Appeal from the Hancock Circuit Court The Honorable Scott Sirk, Judge The Honorable Cody B. Coombs, Magistrate Trial Court Cause No. 30C01-1801-F5-36
Attorney for Appellant
Katherine D. Jack Greenfield, Indiana
Attorneys for Appellee
Theodore E. Rokita Attorney General of Indiana
Samuel J. Dayton Deputy Attorney General Indianapolis, Indiana
MEMORANDUM DECISION
ALTICE, JUDGE
Case Summary
[¶1] Upon being convicted of Level 5 felony sexual misconduct with a minor and Level 3 felony rape, Jordan A. Collins was sentenced to an aggregate term of eight years in the Indiana Department of Correction (DOC) with six years executed and two years suspended to probation. The executed portion included four years in the DOC and two years as a direct commitment to community corrections with the first year of community corrections on work release and the second on home detention.
[¶2] Due to the COVID-19 pandemic, the Hancock County Community Corrections (HCCC) Work Release Program was suspended in May 2020 and remained suspended at the time Collins was to begin his direct commitment to community corrections. Because the work release portion of Collins's direct commitment became impossible to fulfill, the trial court modified the sentence by changing the one year of work release to one year in the DOC followed by, as originally ordered, the one-year direct commitment to community corrections home detention and then probation.
[¶3] On appeal, Collins argues that the trial court had no authority to modify his sentence in this manner and that he should be released to home detention for the remainder of his two years of direct commitment to community corrections. We conclude, however, that, the trial court never had authority in the first place to impose a direct commitment to community corrections for Collins's sex offenses. Thus, the trial court had authority to correct the illegal sentence. And because the modified sentence still contains an improper direct commitment for the sixth year of Collins's sentence, we remand for further correction.
[¶4] We affirm in part, reverse in part, and remand.
Facts & Procedural History
[¶5] Following a bench trial, Collins was convicted of Level 5 felony sexual misconduct with a minor and Level 3 felony rape. The events occurred at a drunken party in the early morning hours of January 1, 2018. Collins was nineteen at the time and his victim had just turned fourteen.

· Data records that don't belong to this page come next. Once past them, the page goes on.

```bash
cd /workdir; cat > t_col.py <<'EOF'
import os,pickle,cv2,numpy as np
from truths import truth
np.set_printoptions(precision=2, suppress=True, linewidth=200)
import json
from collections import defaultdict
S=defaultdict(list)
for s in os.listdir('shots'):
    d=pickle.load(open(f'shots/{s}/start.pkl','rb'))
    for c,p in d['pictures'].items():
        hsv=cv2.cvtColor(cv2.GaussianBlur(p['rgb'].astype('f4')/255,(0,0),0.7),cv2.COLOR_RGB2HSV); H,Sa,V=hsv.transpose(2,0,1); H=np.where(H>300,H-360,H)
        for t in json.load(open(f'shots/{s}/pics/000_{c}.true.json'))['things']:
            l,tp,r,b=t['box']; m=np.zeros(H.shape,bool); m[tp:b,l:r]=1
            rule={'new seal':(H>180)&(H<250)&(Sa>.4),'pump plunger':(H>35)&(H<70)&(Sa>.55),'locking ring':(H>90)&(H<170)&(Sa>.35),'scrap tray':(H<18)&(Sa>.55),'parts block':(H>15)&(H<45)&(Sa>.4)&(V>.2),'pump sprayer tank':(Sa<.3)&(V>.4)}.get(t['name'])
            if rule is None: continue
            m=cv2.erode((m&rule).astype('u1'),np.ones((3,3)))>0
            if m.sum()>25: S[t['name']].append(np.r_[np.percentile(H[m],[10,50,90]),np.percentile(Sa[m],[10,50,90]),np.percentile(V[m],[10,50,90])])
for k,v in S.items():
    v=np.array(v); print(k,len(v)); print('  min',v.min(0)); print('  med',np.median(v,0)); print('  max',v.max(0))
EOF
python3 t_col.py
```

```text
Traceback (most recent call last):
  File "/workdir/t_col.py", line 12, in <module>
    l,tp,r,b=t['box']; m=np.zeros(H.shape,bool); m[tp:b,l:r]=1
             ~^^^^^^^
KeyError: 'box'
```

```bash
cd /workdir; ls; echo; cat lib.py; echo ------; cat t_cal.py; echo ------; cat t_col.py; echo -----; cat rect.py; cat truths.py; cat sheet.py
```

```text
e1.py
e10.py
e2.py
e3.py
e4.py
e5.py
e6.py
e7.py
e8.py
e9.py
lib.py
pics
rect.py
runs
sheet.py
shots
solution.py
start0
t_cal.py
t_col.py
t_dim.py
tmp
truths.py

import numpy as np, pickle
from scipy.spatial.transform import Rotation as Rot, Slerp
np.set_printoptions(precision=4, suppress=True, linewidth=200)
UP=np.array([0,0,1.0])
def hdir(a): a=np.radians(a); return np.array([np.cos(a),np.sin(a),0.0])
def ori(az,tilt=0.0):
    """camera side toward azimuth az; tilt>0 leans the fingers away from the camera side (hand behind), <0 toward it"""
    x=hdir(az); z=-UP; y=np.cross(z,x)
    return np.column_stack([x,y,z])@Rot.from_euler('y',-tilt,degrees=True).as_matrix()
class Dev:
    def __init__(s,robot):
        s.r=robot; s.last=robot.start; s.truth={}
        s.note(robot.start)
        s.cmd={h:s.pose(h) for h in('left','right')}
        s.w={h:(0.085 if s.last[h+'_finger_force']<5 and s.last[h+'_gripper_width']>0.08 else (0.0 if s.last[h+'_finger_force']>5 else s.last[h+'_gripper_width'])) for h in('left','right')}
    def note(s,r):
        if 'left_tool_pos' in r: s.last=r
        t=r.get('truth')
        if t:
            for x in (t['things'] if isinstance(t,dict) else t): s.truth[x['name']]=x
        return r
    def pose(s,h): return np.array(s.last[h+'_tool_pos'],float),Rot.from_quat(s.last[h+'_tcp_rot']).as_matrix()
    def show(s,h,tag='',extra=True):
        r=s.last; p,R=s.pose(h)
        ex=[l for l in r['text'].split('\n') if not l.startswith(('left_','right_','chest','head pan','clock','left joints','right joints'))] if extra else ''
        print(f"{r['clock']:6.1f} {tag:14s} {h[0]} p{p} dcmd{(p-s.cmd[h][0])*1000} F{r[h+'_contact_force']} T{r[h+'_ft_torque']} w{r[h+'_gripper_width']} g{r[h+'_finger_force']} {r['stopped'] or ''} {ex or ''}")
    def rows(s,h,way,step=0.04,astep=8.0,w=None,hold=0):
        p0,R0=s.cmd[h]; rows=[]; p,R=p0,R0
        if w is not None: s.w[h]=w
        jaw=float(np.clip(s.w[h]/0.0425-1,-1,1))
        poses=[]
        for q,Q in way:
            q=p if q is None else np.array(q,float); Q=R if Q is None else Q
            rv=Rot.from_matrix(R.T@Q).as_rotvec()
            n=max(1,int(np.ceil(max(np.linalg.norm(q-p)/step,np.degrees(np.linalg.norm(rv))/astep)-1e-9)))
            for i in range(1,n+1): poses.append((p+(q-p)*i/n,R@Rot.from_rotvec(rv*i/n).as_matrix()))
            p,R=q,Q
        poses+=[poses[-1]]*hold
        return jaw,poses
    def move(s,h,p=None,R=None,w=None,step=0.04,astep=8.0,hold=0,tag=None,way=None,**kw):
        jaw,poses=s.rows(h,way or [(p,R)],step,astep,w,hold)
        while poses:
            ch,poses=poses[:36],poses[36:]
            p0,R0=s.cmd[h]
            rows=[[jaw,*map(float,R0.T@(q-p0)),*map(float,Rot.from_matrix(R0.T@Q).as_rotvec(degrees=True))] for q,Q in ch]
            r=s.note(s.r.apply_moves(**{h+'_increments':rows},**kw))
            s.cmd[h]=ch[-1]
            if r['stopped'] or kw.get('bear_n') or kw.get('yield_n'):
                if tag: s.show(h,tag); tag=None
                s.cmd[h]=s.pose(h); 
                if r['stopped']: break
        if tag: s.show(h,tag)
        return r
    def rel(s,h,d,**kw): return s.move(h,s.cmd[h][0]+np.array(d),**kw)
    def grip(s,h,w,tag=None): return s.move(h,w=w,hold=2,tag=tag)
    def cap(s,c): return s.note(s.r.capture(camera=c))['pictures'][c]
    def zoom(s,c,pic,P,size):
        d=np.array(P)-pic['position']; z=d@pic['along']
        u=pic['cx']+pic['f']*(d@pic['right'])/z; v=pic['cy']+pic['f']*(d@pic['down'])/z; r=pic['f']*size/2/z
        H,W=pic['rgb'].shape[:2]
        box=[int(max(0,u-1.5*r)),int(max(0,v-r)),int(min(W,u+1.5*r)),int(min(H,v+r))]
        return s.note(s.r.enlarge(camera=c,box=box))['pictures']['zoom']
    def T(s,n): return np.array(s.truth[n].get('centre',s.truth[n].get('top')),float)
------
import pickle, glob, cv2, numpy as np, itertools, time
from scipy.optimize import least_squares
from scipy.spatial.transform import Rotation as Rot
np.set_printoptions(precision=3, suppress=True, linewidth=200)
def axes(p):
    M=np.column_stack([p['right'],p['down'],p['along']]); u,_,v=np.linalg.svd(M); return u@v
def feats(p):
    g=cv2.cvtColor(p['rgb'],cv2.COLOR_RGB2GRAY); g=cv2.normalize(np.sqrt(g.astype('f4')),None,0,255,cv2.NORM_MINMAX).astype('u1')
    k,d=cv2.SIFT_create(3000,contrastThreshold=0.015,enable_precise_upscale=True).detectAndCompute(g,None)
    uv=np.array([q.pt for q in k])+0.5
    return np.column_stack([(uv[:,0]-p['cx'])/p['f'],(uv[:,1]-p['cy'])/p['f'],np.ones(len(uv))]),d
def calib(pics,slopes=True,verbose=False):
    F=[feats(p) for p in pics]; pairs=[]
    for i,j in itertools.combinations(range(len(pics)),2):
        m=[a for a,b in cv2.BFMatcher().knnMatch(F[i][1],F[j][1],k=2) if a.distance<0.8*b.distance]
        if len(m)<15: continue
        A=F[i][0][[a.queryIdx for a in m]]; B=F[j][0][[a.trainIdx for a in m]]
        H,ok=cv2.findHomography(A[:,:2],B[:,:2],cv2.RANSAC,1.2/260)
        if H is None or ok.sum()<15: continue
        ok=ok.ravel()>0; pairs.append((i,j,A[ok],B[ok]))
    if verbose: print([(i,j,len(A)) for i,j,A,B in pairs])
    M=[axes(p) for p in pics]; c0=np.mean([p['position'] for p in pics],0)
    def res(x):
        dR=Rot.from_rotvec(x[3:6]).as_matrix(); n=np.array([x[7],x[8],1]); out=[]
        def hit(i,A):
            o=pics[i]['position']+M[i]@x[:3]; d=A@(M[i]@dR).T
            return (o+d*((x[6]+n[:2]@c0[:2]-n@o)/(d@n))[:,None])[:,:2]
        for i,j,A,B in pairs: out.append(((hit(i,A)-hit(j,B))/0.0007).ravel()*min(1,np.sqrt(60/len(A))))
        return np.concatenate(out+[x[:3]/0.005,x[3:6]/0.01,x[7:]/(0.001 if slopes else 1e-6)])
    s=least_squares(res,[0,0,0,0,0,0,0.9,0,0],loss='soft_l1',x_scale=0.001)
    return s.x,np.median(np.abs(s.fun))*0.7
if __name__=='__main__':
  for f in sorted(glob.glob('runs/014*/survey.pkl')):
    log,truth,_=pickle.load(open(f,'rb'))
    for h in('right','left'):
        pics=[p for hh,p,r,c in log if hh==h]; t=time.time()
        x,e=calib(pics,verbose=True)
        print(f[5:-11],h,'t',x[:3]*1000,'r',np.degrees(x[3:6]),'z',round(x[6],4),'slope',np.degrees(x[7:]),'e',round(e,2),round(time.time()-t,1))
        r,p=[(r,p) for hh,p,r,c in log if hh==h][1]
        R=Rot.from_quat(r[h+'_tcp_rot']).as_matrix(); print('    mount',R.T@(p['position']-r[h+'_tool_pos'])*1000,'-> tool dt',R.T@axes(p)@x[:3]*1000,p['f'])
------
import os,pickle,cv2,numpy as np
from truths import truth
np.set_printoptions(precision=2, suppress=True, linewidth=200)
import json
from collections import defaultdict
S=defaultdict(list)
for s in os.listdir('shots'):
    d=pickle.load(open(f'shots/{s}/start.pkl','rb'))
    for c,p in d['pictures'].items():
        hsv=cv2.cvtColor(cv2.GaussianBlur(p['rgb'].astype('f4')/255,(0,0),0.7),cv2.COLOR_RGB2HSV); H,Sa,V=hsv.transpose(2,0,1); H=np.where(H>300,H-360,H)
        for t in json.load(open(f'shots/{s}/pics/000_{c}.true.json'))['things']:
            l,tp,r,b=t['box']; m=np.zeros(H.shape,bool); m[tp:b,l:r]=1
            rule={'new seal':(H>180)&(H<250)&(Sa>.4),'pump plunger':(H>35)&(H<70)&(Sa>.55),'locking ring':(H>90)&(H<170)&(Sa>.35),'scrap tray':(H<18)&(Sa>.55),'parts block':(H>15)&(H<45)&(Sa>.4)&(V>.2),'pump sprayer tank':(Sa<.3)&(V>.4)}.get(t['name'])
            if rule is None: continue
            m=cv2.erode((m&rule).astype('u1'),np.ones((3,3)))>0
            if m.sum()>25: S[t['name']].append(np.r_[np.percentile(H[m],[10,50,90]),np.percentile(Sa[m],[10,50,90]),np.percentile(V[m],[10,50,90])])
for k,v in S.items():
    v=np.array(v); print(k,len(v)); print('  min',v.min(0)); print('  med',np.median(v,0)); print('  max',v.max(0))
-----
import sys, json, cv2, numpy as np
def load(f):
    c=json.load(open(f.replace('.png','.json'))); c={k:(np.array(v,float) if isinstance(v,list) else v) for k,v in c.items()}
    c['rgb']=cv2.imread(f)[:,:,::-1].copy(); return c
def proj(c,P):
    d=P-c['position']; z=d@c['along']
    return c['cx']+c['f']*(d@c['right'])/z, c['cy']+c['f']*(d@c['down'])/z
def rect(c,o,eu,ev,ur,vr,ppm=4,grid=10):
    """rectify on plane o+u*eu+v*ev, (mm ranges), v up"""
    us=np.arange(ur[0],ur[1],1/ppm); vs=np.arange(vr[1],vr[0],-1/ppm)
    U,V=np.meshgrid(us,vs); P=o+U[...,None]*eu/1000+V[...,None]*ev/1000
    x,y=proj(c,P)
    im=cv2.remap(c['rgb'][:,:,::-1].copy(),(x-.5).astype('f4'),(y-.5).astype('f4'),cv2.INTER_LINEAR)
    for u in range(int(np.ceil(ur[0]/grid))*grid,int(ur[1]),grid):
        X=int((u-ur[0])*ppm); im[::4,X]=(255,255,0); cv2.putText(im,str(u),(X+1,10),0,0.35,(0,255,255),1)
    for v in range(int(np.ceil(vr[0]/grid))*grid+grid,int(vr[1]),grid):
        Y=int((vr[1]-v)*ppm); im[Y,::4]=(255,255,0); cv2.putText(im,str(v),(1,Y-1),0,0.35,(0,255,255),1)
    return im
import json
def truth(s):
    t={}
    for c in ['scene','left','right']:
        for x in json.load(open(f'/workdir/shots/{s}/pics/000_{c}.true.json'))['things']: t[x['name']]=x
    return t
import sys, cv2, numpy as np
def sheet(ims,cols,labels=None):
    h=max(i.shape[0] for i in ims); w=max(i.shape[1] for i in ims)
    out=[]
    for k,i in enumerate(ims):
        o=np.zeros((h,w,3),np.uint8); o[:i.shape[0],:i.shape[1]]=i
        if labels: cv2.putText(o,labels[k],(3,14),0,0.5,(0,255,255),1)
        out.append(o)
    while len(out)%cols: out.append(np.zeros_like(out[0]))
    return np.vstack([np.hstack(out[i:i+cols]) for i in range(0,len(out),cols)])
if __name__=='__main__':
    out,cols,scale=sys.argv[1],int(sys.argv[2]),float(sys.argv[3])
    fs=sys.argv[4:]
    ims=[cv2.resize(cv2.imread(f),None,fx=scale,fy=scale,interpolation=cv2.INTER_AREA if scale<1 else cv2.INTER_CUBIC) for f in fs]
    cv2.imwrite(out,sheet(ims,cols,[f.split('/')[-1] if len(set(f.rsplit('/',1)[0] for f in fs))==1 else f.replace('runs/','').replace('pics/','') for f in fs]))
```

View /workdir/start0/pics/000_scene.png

The detailed facts, which we need not recount here, are set out in his direct appeal, No. 19A-CR-1563 (Ind.Ct.App. April 9, 2020), trans. denied. Collins's convictions were affirmed on direct appeal.

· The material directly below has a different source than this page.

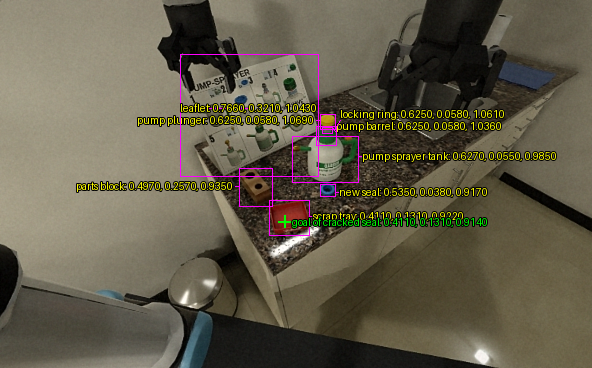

[¶6] On July 1, 2019, the trial court sentenced Collins to concurrent sentences of two years for the Level 5 felony and eight years for the Level 3 felony. The sentencing order indicated that the sentence was to be served in this manner: "6 years to be executed as follows: 4 years DOC, 2 years as a direct commitment to Community Corrections with the 1st year on work release followed by 1 year on home detention." Appellant's Appendix Vol. II at 103. The trial court ordered the suspended portion of the sentence to be served on sex offender specific probation.
[¶7] In June 2020, Collins petitioned the trial court for a sentence modification, which the trial court denied following a hearing. Thereafter, in September 2021, the trial court summarily determined that Collins was not an appropriate candidate for the community transition program through HCCC.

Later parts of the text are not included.